Enam belas jam berlalu kini aku kembali menapaki kaki di kota Paris. Kulihat kak Githo berlalu menuju seseorang, memintaku menunggunya. Kurasa itu urusan pekerjaan. Benar-benar menyusahkan bepergian disaat kak Githo sedang sibuk. Namun ia begitu saying padaku, hingga rela bekerja sembari menemaniku.
Aku menatap langit Paris. Rasanya mereka telah menanti kedatanagnku, namun kakiku terasa lemah berdiri dikota ini. Aku berusaha menguatkan diriku agar tidak menyusahkan kak Githo lagi.
Aku dan Kak Githo hanya mengambil satu kamar dengan alasan keselamatanku. Kota Paris kini telah tertutupi langit malam, aku dan Kak Githo melakukan shalat berjamaah kemudian ia kembali menghadap laptop dan kertas-kertas tertumpuk.

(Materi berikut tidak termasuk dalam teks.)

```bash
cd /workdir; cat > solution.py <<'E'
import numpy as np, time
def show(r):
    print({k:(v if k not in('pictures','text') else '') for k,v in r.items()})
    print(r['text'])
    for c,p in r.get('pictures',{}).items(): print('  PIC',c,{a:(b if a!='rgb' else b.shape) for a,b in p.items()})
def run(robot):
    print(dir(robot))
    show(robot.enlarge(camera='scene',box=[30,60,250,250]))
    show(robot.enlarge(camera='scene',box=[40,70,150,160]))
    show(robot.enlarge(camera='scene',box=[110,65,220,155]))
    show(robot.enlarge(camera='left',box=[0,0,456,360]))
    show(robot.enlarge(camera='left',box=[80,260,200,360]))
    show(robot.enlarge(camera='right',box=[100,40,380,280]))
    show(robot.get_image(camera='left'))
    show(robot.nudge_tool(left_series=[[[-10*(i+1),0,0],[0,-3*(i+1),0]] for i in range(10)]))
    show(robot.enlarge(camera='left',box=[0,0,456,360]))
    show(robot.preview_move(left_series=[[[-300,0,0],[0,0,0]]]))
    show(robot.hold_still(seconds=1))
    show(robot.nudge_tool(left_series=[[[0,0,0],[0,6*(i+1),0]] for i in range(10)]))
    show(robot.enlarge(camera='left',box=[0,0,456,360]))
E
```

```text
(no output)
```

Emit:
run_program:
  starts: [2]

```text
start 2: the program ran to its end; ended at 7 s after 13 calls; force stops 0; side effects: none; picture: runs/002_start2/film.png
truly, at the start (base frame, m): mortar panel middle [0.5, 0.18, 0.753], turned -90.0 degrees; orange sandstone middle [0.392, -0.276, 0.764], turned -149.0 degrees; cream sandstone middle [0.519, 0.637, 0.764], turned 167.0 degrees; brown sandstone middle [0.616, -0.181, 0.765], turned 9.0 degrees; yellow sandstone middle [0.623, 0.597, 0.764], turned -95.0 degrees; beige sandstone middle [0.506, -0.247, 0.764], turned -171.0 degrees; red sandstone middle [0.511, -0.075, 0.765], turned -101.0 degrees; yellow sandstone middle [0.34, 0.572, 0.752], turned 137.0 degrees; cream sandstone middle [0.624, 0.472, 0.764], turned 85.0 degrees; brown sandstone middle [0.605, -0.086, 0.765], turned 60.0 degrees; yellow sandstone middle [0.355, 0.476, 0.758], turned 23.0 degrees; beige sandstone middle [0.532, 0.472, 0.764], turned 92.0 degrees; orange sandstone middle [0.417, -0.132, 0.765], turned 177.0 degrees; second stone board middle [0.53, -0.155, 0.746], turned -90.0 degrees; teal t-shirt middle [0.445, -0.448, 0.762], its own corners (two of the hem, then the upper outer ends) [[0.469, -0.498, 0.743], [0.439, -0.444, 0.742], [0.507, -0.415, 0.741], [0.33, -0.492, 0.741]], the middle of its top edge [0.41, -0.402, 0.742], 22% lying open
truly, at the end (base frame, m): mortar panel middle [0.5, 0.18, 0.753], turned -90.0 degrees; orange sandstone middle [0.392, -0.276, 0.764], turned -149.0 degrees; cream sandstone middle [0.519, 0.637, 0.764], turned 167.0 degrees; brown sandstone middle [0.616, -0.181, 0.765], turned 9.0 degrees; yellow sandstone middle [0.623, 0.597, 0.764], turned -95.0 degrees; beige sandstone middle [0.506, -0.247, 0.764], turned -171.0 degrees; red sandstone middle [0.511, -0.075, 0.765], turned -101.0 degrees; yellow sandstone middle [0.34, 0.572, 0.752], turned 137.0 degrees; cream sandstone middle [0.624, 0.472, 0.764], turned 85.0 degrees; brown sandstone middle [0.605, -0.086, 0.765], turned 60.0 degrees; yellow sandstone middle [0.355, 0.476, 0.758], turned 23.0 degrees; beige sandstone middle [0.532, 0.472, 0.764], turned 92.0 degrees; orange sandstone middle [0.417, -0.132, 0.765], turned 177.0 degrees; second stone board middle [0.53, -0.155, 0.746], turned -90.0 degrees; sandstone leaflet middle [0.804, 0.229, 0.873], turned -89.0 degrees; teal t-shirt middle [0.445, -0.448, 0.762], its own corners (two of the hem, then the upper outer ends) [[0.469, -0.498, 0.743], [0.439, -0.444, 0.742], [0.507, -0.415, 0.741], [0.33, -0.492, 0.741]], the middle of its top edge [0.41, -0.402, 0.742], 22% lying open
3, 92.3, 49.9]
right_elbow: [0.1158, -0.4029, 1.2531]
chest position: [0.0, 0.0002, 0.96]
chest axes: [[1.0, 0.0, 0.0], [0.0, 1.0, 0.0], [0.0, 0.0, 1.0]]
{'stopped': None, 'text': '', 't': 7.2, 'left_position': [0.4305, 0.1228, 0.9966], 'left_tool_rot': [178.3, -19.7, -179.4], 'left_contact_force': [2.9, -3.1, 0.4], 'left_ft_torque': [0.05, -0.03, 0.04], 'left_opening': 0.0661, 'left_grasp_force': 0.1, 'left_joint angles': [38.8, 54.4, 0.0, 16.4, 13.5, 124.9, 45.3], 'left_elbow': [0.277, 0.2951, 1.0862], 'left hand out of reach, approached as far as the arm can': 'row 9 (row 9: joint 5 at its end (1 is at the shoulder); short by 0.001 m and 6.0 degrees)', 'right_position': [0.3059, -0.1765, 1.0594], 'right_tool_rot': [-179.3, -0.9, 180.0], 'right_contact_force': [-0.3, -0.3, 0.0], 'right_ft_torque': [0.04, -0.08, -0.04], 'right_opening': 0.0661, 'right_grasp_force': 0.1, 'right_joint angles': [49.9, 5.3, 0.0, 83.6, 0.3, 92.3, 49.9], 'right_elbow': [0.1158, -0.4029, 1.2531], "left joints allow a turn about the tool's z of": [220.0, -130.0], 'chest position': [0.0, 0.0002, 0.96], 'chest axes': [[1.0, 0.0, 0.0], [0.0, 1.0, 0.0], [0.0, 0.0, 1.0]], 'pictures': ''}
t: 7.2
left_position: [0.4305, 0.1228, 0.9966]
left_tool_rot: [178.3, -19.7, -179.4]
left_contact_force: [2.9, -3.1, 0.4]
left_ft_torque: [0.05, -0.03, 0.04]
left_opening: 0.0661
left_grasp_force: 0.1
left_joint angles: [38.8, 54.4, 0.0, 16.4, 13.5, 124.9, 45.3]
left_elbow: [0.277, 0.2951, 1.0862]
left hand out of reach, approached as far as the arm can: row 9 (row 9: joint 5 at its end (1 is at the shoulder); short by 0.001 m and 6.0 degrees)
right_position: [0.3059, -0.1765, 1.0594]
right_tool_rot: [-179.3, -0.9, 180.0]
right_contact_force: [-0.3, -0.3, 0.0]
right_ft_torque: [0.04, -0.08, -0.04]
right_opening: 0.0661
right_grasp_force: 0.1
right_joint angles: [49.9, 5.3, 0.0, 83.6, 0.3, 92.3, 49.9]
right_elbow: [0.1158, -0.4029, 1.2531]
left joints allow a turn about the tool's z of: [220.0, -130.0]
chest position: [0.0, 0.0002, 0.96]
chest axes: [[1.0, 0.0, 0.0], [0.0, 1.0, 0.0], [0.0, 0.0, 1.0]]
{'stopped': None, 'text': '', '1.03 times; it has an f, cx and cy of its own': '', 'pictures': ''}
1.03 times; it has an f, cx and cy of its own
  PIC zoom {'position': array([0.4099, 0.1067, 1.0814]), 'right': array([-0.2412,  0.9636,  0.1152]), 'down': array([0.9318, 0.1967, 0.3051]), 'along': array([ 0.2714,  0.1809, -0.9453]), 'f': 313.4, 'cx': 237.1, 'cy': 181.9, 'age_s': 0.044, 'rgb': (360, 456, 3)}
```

"Ya ampun kak, istirahat. Jangan kerja terus." ucapku sambil menuju tempat tidur.
"Udah, tidur sana." celotehnya.
"Ya udah, aku tidur dulu. Good night."ucapku.
"Besok pagi kakak pengen ke kantor Pos sebentar, kamu di sini aja yah, jangan kemana-mana."ucapnya.
**
Mentara pagi menyapaku dari tidurku. Kulihat seluruh ruangan sudah bersih dan Kak Githo sudah tak disini, mungkin ia ke kantor pos. Aku segera bangkit dan mandi kemudian berjalan keluar melanggar permintaannya.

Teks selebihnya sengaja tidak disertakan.